Os jogos vão viabilizar vultosos investimentos públicos na infraestrutura da cidade, nos equipamentos e serviços públicos. Receberão grandes recursos a saúde, a educação, a segurança, os transportes, a habitação popular.
Vão cessar esses projetos burros de maquiagem da cidade, de urbanização e cimentação de favelas. Surgirão autênticos, eficazes projetos habitacionais, bairros de verdade. Obras e obras, recuperações e modernizações, reformas e ampliações, reestruturações e sistematizações, cometimentos que irão melhorar muito a vida dos cariocas e daqueles que nos visitam.
E, claro, o esporte nacional, profissional, amador, olímpico, paraolímpico, oficial e marginal, todos vão se desenvolver.

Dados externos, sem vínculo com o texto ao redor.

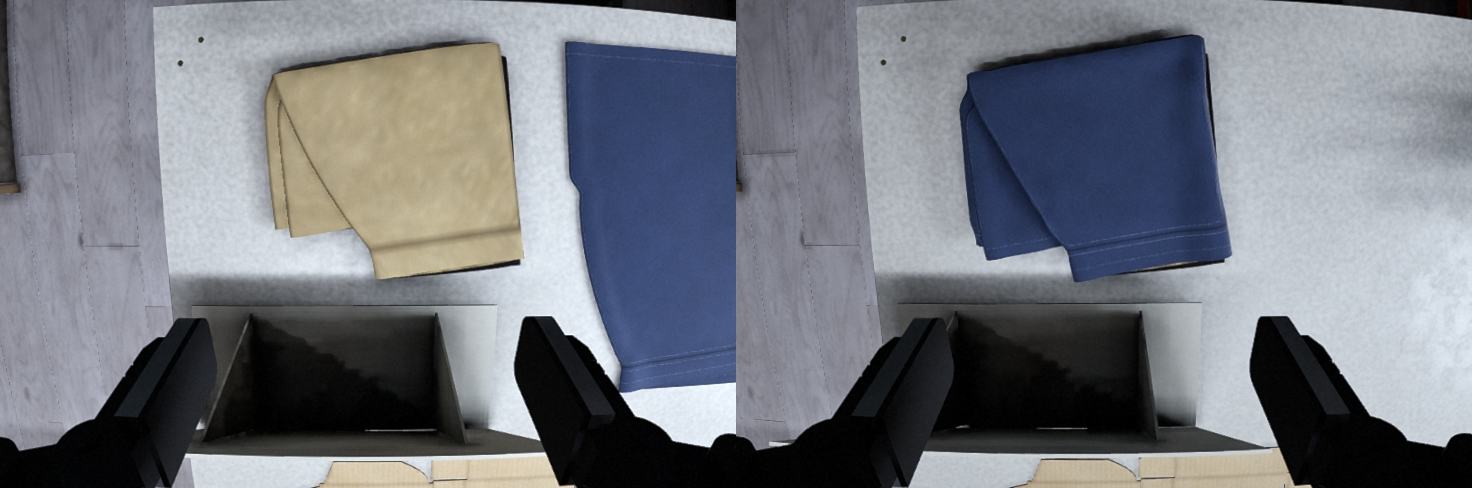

Até a purrinha e o jogo do bicho. Os jogos vão atrair formidáveis investimentos privados em todas as áreas. Empregos e salários irão se multiplicar. Renda e vida para todos. Seremos campeões em tudo.
Tudo irá melhorar. Não será mais como das outras vezes, das outros milhares de outras vezes. Agora é diferente. É pra valer. Para o povo será uma beleza! Nos lares, nas ruas, nas praças, nos hospitais, nas escolas, no trabalho, no metrô, nos trens, nos ônibus, nos presídios, na praia, no mar, no ar, no céu e na terra.
Florescerá a paz, o amor, a harmonia e a fraternidade em nossos corações. Até o nosso humor carioca será mais carioca. Receberemos todos de braços abertos, desarmados. Ninguém será assaltado e torturado, prometemos.
Não irá faltar mais dipirona nos hospitais públicos. Nem esparadrapo, nem antibiótico. Nem médicos, que terão jornadas de trabalho possíveis e salários dignos. O raio X, o ultrasom e a ressonância magnética existirão. Ou não estarão mais, por meses, quebrados, como sempre. Nada mais justo, necessário, urgente e edificante que uma Olimpíada.
Moral da história: Infeliz a cidade, desgraçado o país que para ter dipirona nos seus hospitais públicos implora a Deus e ao Mundo a realização de uma Olimpíada. (E pior – cá entre nós – as Olimpíadas irão se realizar. E os hospitais vão continuar sem dipirona.)
Marcelo Câmara Jornalista, escritor, editor e consultor cultural.